Conservatives slammed over ‘Bonkers’ late-night council debate
Alex Seabrook, local democracy reporter
Councillors in Cardiff will debate a planned congestion charge for the city during a late-night meeting described as “bonkers”.
The debate, scheduled for 10pm on Thursday, March 17, was slammed as “absolutely ridiculous” and “not an inclusive way to do democracy”.
The debate could add pressure on the council’s cabinet to scrap any plans underway to bring in a charge of £2 a day to use the city’s roads.
Councillors will have already been in a council meeting from 3.45pm on Thursday, March 17, prompting questions how accessible the council is for those with children or full-time jobs.
During the late-night meeting, Conservative councillors will call on the cabinet to rule out a congestion charge due to the potentially “damaging impact” on the city’s economy. No formal proposal for a charge has been put forward yet, but the council is working with consultants to explore charging options to fund its ambitious plans to upgrade public transport in Cardiff.
Labour and Liberal Democrat councillors tweeted their criticisms of the late night scheduling.
Labour Cllr Stephen Cunnah said: “It’s bonkers. The Tory motion was declined by the Lord Mayor because it’s the last of three submitted and there’s no time in a heavy agenda. So now the Tories have abused procedures to call an emergency meeting to discuss their motion anyway.”

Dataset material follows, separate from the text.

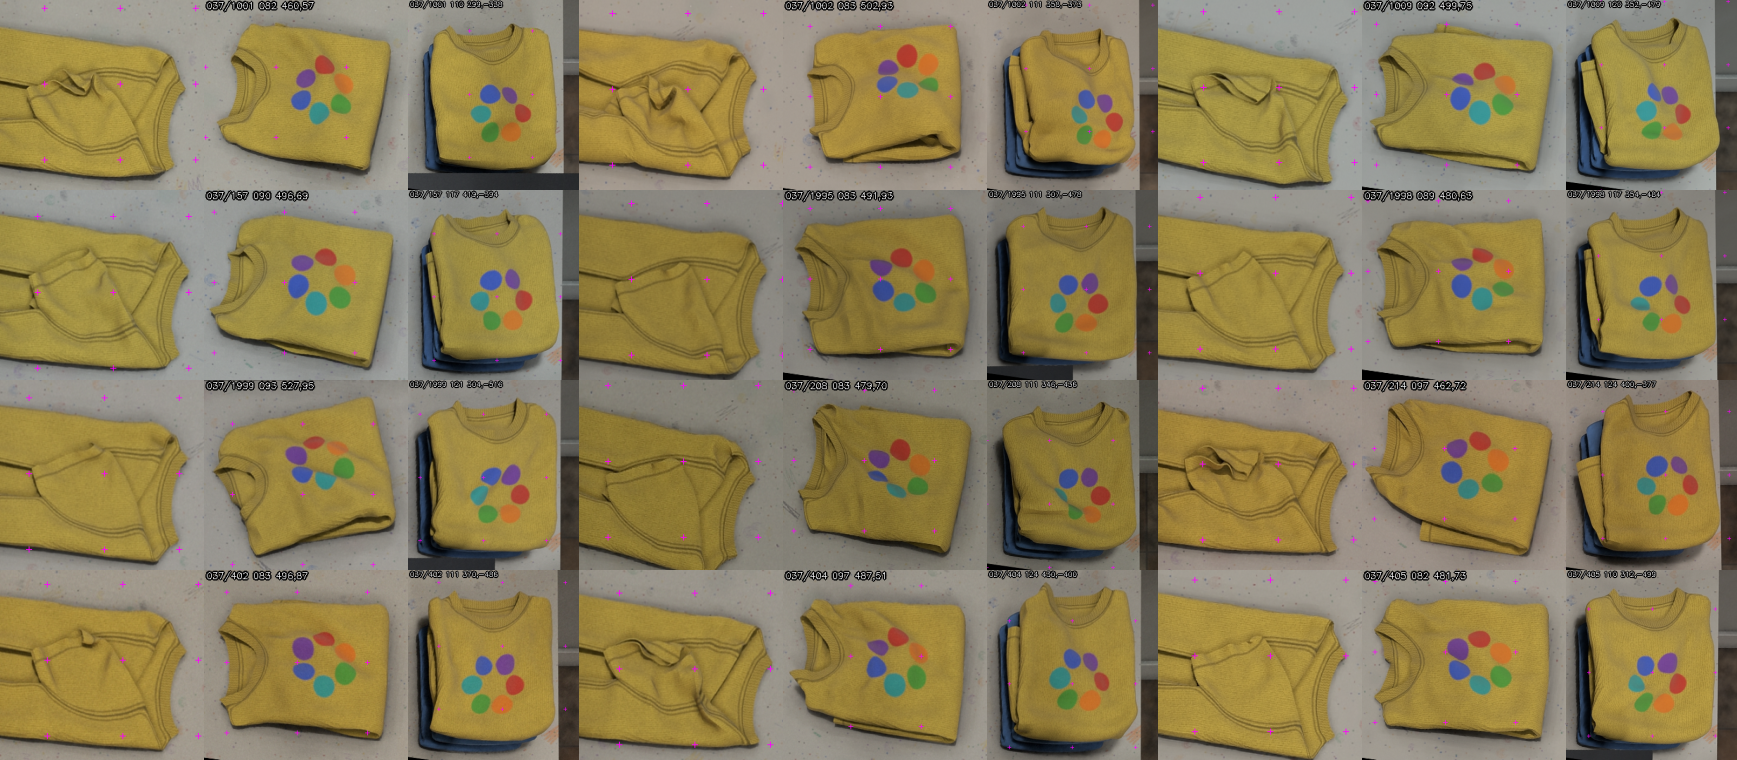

Fellow Labour Cllr Jennifer Burke-Davies said: “Far be it from me to stifle democracy but I fail to see how a motion, which the Lord Mayor opted to not take forward, can be viewed as an emergency when it could be rolled into the new term. It is absolutely ridiculous to expect the council to meet at 10pm following a six-hour meeting.”
Liberal Democrat Cllr Emma Sandrey said: “I can’t believe I’ve just accepted an invite for a meeting that ends at 11.30pm and starts at 3.45pm. That’s basically a full working day, in addition to a full working day for councillors who also work. This is not an accessible or inclusive way to do democracy.”
Defending the move, Tory Cllr Joel Williams, who put forward the motion, said people have a “right to know” which parties supported a road user charge ahead of the local election on May 5. The election will see all council seats up for grabs, with the potential for the control of the currently Labour-run council to switch to a new party or a coalition of parties.
Cllr Williams said: “Cardiff Conservatives have ruled out introducing a congestion charge in Cardiff. Cardiff Labour aren’t happy with this motion because we know they won’t rule out introducing a congestion charge.
“Instead of hitting hard working residents with congestion charges, Cardiff council should be focused on keeping council tax low, improving public transport and supporting our local businesses as we recover from the pandemic.”
It’s unclear if Labour would bring in a congestion charge after the election. A charge was mooted in January 2020 as part of a long list of huge changes to how people travel around the city. The transport white paper also included major upgrades to bus and train services. But Labour’s cabinet member for transport, Cllr Caro Wild, denied having a firm proposal.
He said: “The obvious flaw in this [motion] being that the council doesn’t have a proposal for a congestion charge.”
Previously council bosses have said the charge would likely cost between £2 or £3 a day, and would only apply to people not living in Cardiff but who travel in and use the city’s roads. The income raised from the charge would be spent solely on upgrading public transport, with the aim to reduce the number of people driving into Cardiff, cutting congestion and pollution.
Each political group in Cardiff council gets to use a certain number of motions in full council meetings, to urge action on specific topics like biodiversity or helping victims of the cladding scandal. Council rules means a maximum of two motions can be put forward each meeting, with a debate on each usually lasting around 45 minutes.
This motion on the congestion charge was the third to be included this week, so the Lord Mayor Cllr Rod McKerlich—who decides which ones get debated—said it couldn’t be discussed during the normal meeting times.
But five Tory councillors called an extraordinary council meeting to discuss the congestion charge. Due to the upcoming election, council meetings will be suspended for the next few weeks, beginning on Friday, March 18—the day after the debate. This means there would be no time left before the election to debate the motion on the congestion charge.
A Cardiff council spokesman said: “The Conservative motion was the third motion to be submitted for this month’s meeting and was rejected as a motion to be dealt with at the ordinary council meeting. Five members of the Conservative group have therefore exercised their right to call an extraordinary council meeting to discuss the motion.
“Under the council procedure rules any five councillors may require the Lord Mayor to call an extraordinary meeting of the council. If the Lord Mayor has not called a meeting within two working days of receipt of such a written request, then they may do so themselves.
“As the council was already meeting this Thursday, March 17, and the pre-election period—during which the council must not give publicity to any election candidates and politically sensitive or controversial matters should not be dealt with—starts on Friday, March 18, it has been decided to call the extraordinary meeting immediately after the end of the ordinary council meeting.”